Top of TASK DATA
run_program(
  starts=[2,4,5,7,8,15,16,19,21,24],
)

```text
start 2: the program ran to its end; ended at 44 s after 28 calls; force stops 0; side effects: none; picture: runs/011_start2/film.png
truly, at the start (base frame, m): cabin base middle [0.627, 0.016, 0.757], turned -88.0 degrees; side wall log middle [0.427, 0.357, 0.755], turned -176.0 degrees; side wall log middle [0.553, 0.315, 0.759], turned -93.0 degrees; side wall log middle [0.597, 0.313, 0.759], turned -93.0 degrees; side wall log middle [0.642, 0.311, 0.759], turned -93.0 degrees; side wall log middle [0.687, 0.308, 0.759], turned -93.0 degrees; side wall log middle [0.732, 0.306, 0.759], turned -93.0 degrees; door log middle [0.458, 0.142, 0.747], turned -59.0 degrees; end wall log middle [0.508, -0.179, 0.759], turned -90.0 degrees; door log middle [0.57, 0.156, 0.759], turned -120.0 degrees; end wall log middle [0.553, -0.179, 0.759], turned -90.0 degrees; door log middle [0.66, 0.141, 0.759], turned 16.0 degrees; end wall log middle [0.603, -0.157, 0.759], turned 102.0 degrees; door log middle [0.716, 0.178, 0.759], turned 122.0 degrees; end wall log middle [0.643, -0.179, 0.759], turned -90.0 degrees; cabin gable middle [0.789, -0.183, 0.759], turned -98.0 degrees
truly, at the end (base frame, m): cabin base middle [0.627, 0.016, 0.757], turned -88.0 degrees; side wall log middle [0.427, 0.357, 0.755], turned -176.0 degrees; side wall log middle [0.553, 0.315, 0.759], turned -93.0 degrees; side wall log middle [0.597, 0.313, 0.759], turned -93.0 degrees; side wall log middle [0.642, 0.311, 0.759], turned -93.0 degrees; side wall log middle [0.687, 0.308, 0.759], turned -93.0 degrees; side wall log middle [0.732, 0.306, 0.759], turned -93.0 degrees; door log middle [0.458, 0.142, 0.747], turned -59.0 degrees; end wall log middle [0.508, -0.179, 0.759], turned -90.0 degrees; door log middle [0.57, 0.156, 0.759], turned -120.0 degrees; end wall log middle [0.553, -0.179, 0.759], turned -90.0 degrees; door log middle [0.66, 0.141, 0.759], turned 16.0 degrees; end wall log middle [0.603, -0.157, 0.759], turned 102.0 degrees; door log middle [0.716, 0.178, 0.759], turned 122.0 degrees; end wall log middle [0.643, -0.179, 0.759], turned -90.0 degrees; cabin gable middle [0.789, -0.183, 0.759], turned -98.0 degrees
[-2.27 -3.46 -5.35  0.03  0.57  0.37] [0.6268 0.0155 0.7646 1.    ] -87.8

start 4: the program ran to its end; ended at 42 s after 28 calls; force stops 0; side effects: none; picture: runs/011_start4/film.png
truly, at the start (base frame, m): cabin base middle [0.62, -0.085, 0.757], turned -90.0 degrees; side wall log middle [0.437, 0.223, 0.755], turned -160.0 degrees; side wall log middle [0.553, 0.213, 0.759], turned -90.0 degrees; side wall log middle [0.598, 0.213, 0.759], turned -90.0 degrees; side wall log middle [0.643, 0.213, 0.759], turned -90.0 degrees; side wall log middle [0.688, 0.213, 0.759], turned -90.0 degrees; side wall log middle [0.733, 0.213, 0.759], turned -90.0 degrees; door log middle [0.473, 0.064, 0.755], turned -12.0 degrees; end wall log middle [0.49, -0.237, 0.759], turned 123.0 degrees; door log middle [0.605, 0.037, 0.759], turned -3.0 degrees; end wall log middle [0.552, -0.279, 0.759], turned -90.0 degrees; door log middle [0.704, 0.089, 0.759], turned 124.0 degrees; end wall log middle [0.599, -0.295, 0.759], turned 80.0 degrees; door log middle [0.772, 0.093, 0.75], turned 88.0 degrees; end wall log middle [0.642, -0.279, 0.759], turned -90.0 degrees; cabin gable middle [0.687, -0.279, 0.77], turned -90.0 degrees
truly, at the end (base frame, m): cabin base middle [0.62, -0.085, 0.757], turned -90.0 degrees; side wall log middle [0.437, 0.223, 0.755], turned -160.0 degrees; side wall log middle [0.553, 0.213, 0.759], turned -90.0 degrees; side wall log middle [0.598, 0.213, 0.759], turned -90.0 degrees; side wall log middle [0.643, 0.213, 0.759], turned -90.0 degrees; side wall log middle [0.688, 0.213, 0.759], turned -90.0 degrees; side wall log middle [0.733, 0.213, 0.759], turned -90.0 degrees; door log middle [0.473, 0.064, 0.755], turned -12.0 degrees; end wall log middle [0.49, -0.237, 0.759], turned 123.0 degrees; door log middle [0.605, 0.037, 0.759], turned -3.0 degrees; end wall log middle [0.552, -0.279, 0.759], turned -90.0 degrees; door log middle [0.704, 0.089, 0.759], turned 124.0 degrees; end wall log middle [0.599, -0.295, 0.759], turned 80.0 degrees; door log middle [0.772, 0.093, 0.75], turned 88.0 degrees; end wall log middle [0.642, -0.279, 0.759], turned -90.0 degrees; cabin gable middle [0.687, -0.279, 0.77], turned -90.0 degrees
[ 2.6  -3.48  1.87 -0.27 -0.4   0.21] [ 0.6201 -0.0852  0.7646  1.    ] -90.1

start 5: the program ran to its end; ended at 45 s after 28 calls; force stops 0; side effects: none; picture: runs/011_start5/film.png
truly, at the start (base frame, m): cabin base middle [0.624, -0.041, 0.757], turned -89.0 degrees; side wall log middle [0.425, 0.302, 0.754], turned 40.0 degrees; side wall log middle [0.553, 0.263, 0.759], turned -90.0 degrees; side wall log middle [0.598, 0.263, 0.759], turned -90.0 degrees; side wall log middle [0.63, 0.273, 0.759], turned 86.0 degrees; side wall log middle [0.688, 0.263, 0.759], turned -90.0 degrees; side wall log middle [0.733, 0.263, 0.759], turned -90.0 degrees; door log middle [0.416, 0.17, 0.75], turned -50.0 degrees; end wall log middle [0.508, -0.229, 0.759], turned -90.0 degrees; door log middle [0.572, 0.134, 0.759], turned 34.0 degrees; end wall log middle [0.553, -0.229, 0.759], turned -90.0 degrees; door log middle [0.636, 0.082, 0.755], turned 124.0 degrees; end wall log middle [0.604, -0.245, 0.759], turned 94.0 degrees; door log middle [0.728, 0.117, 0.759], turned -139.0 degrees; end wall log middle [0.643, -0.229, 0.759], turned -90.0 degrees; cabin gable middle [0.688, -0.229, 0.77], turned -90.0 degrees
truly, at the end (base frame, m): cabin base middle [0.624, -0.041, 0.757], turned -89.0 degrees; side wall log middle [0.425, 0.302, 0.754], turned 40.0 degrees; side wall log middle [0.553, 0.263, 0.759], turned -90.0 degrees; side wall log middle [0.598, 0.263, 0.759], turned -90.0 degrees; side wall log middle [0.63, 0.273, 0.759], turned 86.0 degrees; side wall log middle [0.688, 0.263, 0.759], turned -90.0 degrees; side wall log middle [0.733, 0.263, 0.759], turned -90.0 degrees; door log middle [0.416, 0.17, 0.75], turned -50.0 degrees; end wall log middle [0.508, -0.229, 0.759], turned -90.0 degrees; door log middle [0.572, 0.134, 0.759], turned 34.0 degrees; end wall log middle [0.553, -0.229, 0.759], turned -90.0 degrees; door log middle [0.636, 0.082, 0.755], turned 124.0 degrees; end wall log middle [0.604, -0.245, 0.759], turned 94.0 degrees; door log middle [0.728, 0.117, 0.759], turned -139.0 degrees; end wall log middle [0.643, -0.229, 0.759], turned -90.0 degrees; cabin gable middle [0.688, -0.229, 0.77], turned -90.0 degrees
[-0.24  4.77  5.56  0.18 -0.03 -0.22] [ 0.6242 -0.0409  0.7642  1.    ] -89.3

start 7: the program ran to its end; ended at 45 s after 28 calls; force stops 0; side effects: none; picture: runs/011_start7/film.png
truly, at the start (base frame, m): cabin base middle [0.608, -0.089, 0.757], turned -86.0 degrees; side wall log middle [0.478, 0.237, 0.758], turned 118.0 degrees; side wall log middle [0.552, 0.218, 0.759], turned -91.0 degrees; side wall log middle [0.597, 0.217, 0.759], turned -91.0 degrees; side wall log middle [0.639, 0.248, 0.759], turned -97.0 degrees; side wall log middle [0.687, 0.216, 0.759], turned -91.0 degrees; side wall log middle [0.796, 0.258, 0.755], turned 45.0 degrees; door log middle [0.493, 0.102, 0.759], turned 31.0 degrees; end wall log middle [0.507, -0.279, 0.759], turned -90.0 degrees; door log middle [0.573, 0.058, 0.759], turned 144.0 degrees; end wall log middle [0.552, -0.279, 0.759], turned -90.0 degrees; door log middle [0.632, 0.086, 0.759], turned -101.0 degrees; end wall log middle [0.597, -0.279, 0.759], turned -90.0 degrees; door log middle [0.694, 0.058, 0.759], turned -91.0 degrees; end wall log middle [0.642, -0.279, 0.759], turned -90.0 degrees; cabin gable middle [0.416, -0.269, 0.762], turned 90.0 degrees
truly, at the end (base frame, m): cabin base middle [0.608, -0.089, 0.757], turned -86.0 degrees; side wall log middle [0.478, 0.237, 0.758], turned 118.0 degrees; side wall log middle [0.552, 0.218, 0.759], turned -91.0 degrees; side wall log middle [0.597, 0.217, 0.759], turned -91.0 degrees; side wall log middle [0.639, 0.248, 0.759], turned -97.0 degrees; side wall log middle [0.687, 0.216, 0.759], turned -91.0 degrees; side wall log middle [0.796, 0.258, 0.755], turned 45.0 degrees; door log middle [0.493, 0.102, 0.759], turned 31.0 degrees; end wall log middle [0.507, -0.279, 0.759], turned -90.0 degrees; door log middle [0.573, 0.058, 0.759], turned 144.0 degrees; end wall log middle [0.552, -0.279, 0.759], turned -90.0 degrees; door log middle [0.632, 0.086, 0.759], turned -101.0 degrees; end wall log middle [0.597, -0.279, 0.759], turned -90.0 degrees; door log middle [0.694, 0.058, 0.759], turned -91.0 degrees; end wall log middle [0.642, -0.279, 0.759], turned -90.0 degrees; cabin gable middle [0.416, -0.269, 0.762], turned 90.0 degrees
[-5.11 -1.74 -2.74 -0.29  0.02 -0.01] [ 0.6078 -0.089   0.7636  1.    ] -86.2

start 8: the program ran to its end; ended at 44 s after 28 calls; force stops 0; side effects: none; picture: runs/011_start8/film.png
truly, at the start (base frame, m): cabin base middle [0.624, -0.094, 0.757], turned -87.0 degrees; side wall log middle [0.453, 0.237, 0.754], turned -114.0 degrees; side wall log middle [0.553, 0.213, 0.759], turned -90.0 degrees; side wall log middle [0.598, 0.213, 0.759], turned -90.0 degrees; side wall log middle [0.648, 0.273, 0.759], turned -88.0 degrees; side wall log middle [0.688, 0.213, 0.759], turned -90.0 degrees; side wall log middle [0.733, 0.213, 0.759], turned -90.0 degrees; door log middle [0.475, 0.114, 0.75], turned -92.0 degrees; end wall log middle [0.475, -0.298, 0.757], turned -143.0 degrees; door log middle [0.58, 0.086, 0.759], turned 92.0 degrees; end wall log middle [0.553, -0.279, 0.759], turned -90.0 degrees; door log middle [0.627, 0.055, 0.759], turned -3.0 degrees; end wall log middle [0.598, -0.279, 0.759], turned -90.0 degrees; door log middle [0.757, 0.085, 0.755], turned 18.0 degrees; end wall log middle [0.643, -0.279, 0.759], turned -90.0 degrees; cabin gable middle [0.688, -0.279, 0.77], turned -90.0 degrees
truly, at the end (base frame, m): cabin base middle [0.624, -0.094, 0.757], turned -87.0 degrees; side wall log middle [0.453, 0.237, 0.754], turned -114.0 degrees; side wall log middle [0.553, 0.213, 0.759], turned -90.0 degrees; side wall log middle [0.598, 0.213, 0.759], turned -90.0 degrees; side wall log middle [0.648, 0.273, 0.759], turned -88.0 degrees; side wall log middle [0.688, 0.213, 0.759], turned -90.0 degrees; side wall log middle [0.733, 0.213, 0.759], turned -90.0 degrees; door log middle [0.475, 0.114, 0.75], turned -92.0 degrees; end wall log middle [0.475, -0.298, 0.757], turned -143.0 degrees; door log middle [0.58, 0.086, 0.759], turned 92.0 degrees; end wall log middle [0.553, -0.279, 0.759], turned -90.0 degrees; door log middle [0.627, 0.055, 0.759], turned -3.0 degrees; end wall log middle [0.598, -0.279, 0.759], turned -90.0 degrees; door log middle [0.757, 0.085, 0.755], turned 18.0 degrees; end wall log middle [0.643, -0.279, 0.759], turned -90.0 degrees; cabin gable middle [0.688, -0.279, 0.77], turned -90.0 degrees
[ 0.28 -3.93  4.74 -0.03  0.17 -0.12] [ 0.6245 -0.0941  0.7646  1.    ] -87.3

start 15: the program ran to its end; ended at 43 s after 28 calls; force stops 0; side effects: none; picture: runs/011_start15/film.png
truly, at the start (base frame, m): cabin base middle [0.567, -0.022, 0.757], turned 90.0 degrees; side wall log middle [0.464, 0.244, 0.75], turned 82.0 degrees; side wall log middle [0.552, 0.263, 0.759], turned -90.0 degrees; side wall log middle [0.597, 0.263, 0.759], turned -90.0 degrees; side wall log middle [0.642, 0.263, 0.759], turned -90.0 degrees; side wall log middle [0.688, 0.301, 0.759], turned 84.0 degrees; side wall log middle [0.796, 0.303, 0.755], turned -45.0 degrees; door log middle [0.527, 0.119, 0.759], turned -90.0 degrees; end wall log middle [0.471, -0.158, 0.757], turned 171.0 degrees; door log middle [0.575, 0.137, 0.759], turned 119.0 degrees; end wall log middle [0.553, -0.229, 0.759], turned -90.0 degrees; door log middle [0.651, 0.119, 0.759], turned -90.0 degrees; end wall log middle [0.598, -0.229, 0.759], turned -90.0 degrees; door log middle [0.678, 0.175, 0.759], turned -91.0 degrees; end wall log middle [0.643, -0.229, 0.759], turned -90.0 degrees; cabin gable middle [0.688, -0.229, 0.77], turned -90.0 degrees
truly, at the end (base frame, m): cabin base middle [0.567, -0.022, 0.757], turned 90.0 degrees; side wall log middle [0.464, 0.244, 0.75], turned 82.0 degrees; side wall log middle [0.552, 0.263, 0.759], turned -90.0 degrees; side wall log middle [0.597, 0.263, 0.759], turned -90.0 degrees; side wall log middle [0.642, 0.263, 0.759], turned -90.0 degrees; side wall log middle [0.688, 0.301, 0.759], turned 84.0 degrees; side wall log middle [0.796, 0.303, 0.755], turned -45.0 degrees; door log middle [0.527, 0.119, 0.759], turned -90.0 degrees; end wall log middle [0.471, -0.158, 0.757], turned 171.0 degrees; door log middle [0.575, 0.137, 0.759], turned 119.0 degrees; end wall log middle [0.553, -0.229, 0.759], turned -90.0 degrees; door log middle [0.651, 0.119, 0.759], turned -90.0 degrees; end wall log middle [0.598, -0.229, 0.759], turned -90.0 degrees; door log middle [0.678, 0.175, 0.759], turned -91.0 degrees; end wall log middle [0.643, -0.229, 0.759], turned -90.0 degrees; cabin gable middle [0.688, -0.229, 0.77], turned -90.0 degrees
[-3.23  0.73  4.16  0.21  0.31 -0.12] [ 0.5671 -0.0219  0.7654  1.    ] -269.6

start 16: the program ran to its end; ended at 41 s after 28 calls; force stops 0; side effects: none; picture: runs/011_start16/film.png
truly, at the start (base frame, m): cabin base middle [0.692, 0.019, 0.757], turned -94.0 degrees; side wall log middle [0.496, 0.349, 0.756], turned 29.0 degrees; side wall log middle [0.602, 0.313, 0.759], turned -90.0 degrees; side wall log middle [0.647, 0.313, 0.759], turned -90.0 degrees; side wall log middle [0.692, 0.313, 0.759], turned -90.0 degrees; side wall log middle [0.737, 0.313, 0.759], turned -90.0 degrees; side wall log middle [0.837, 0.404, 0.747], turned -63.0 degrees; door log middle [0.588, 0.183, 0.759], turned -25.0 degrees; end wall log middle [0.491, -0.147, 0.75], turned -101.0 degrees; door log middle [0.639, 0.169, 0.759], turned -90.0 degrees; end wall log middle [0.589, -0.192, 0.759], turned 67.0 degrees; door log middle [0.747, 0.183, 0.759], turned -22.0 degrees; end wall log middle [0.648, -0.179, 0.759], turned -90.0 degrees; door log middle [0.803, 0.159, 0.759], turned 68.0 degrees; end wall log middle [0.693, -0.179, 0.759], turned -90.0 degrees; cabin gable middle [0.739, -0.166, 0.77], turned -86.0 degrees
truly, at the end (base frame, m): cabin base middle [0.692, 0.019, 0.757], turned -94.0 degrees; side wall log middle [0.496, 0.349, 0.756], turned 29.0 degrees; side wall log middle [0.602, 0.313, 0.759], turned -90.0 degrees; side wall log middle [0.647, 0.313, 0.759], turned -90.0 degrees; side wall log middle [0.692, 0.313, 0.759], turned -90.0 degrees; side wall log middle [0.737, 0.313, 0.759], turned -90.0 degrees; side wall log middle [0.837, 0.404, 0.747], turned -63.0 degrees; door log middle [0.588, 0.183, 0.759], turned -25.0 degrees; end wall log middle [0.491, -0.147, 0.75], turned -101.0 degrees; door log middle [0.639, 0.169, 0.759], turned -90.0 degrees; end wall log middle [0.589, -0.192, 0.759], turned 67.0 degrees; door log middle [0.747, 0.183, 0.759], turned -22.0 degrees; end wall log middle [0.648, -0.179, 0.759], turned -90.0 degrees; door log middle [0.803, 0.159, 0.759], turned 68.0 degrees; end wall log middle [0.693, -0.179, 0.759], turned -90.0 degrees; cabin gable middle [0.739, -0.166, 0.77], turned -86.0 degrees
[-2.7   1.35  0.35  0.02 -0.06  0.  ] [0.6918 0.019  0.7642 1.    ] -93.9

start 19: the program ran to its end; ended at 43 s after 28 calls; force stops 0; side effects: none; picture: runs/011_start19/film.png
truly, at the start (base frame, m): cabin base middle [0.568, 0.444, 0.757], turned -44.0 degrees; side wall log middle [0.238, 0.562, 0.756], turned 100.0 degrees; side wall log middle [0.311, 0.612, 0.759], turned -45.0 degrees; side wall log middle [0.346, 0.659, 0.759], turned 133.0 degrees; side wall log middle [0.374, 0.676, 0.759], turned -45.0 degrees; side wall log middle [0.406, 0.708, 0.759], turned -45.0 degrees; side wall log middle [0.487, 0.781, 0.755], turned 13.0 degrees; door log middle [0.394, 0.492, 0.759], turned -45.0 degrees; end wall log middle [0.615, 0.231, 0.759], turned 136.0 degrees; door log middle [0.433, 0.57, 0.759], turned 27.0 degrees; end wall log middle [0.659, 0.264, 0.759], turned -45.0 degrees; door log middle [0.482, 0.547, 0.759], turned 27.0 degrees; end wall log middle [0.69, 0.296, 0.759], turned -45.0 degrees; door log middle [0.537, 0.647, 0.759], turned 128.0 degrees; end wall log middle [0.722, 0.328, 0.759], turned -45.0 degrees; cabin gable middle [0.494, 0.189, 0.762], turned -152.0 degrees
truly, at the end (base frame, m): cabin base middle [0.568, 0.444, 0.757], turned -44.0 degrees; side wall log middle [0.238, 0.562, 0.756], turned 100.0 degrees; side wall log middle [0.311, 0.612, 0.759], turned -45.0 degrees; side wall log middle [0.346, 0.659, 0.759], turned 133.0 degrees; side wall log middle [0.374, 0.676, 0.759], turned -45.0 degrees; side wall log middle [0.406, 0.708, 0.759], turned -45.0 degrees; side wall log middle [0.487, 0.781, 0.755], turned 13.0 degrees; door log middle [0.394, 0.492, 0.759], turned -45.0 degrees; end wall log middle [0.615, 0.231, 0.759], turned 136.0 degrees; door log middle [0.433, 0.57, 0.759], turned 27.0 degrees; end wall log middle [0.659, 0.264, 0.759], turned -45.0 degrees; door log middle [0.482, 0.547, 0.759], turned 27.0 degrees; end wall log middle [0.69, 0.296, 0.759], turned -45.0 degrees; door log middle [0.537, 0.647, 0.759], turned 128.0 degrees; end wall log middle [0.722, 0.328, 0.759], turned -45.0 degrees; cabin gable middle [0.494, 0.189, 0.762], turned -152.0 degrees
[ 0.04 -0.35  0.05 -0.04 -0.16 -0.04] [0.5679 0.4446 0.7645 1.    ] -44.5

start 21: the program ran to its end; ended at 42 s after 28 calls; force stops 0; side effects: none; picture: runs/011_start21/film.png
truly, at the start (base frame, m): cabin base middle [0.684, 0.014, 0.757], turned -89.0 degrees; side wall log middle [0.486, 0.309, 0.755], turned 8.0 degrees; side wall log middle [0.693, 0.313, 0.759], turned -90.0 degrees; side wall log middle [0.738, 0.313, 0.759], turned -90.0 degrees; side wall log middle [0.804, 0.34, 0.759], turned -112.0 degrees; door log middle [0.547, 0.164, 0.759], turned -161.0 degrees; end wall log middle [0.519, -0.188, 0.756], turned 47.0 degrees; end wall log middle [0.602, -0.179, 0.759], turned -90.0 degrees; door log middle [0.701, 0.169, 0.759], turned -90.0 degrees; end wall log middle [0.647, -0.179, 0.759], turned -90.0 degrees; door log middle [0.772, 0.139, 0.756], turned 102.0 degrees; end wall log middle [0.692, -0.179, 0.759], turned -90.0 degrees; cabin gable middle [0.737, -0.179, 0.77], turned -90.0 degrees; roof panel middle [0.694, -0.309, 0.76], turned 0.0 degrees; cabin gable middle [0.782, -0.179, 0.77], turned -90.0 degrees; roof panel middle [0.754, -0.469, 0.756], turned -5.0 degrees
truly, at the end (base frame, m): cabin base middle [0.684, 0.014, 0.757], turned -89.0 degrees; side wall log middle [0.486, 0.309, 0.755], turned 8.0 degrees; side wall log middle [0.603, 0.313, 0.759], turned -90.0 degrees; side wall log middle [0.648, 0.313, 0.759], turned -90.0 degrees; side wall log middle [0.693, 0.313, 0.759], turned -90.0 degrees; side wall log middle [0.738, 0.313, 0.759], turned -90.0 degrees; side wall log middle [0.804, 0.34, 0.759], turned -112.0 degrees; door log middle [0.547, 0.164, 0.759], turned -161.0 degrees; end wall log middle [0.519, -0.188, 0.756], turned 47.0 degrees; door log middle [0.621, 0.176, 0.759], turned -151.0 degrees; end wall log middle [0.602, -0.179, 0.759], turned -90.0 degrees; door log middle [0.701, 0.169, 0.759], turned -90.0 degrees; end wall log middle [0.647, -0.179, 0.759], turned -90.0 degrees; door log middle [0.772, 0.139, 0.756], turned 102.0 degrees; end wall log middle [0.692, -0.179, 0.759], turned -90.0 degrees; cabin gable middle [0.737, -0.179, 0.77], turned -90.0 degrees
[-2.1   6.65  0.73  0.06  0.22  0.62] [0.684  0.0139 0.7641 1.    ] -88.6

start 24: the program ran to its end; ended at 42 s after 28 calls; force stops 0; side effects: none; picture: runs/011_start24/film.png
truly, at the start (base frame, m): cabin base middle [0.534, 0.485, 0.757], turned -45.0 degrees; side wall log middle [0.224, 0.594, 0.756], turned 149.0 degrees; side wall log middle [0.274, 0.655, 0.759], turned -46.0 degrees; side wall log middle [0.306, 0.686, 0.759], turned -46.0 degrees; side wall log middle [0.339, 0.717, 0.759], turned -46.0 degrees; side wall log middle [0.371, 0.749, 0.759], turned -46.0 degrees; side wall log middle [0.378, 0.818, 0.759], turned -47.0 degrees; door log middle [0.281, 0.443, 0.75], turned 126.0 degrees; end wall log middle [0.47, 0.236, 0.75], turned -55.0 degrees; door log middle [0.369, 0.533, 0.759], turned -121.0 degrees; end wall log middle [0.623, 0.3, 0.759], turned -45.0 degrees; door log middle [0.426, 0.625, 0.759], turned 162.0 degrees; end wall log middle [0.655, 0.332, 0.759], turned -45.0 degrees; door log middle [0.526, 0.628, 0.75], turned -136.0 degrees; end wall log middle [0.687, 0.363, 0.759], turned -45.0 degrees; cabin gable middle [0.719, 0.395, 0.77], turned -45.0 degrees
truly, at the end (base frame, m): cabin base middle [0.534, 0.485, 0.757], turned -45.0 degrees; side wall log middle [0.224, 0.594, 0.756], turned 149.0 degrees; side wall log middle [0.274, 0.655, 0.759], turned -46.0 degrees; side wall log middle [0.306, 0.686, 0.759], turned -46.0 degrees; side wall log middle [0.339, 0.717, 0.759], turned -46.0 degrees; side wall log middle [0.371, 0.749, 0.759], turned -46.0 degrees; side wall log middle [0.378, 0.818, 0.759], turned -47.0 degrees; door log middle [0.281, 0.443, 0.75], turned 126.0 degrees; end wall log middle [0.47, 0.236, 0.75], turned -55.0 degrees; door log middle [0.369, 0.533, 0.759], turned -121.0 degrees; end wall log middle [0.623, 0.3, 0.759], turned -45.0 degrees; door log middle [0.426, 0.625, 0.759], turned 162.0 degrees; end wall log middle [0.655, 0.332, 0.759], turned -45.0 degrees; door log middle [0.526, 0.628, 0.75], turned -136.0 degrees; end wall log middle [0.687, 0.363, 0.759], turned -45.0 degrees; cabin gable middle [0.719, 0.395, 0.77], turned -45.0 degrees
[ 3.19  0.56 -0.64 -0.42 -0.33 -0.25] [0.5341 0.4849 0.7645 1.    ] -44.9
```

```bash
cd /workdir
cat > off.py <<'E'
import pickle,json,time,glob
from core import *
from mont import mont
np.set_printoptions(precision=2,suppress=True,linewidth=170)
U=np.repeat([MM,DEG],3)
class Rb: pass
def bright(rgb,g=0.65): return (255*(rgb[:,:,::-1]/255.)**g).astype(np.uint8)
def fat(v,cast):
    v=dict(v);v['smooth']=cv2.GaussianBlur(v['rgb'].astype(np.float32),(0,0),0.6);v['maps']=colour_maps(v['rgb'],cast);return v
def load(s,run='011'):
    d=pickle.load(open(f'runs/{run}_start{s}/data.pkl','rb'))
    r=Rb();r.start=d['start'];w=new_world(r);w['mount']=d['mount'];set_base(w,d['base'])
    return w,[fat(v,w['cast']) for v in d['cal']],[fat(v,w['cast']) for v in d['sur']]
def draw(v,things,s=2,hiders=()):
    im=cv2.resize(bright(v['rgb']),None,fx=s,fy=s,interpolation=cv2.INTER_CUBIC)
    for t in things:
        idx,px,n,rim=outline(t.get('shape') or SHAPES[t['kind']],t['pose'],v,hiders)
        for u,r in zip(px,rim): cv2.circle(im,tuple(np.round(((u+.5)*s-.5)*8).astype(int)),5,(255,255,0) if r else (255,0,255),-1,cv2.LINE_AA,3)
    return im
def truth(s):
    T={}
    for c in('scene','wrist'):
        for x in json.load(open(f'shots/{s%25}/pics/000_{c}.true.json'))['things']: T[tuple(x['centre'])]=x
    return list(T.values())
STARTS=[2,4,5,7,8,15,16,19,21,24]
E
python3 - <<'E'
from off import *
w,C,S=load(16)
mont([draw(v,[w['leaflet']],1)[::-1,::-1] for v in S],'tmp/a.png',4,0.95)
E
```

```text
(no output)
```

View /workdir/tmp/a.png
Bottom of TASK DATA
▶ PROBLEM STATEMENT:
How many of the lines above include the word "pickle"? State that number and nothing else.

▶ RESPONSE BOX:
2